右の事実によると、交通費は六万二三六〇円となる。

右と異なる甲第二三五号証の記載は措信できない。

(3)  原告は通院雑費三万円の支払を求めているが、甲第二三五号証の記載は措信できず、他に右主張を認めるに足る証拠はない。

(三)  (逸失利益)

(1)  休業損害

前掲甲第三〇号証、第二三七号証の一ないし一五によれば、原告は本件事故の翌日である昭和四五年三月三一日から同年一二月七日までの二五二日、同年一二月から昭和四八年八月まで二五二日(通院実数)計五〇四日稼働できなかつたことが推認される。

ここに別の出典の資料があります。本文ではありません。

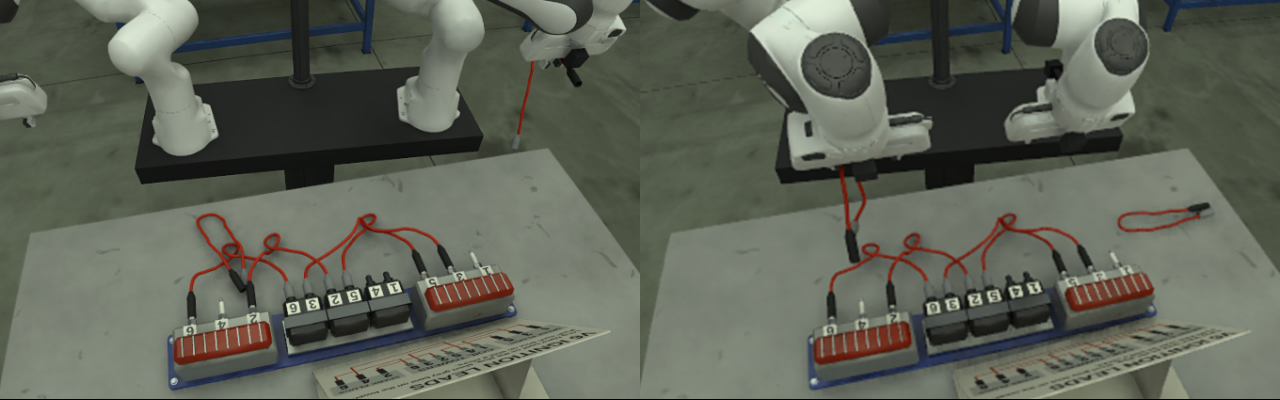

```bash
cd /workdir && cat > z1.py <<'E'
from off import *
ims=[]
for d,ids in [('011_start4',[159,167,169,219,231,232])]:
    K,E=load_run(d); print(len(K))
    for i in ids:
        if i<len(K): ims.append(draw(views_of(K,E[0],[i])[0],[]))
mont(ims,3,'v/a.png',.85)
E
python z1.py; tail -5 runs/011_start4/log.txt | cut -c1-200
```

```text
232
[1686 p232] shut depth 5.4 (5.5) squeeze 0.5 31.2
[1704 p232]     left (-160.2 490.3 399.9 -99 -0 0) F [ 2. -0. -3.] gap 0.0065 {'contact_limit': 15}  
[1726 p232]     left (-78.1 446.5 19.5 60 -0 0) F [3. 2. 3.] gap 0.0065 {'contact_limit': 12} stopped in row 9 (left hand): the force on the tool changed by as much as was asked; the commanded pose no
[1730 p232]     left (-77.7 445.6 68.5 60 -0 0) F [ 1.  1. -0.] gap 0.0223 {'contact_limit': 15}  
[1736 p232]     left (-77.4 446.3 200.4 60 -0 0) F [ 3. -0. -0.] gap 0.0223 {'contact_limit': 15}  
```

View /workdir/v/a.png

そして、全国農業地域別にみた農家経済の概要(昭和四五年度全国農業地域別比較表)によれば、東北地方の農家の一年間の平均収入は、農業所得一二九万二六〇〇円、出稼等収入二三万九九〇〇円であることが認められるところ、原告の稼働寄与率を七〇%とすると、農業所得は九〇万四八二〇円となる。

そうすると原告は少くとも一年間九〇万四八二〇円と二三万九九〇〇円との合計一一四万四七二〇円の収入を得ることができたというべきであるから、これを基礎にして前記休業期間の補償費を計算すると一五八万〇六五四円となる。

原告は稼働不能による農業用人夫賃の請求をしているが、前示の休業補償費を認めて、これにかえることとする(原告主張の個々の人夫賃と本件事故との因果関係の有無かとうてい認定できないので、)。

(2)  逸失利益

原告は後遺症にもとづく労働能力喪失の割合およびその継続期間に従い、逸失利益の請求をしているが、前示のとおり慰謝料算定の際斟酌する。

(3)  (慰謝料)

前記認定の本件事故の発生事情、治療状況、後遺症状のほかの諸事情を総合すると、本件事故により原告が蒙つた精神的損害は、原告に対しては金一五〇万円をもつて慰謝するのが相当と評定する。

三  (損害の填補等)

そうすると、本件事故と相当因果関係にある原告の損害は金三九五万八六七三円となるところ、すでに五〇万円の支払を受けたことは原告の自認するところであるので、これを前記賠償分金三九五万八六七三円より控除した金三四五万八六七三円が原告において被告らに連帯して支払を求めうる金員である。

四  (弁護士費用)

以上のとおり、原告は金三四五万八六七三円の損害金の連帯しての支払を被告らに求めうるところ、弁論の全趣旨によれば、被告らはその任意の支払をなさなかつたので、原告はやむなく弁護士である原告訴訟代理人にその取立を委任し、弁護士会所定の報酬の範囲内で手数料と成功報酬を支払う旨約定していることが認められ、右認定に反する証拠はない。

しかし本件事案の内容、審理の経過、認容額に照らすと、原告が被告らに負担を求めうる弁護士費用相当分は、六〇万円であつて、これをこえる部分迄被告らに負担を求めることはできない。

五  (結論)

そうすると、原告は金四〇五万八六七三円およびこれより六〇万円を控除した内金三四五万八六七三円に対する事故発生の日である昭和四五年三月三〇日より支払済み迄年五分の割合による民法所定遅延損害金の連帯しての支払を求めうるので、原告の本訴各請求を右限度で認容し、その余は理由なく失当として棄却することとし、訴訟費用の負担について民訴法八九条を、仮執行の宣言について同法一九六条を適用し、主文のとおり判決する。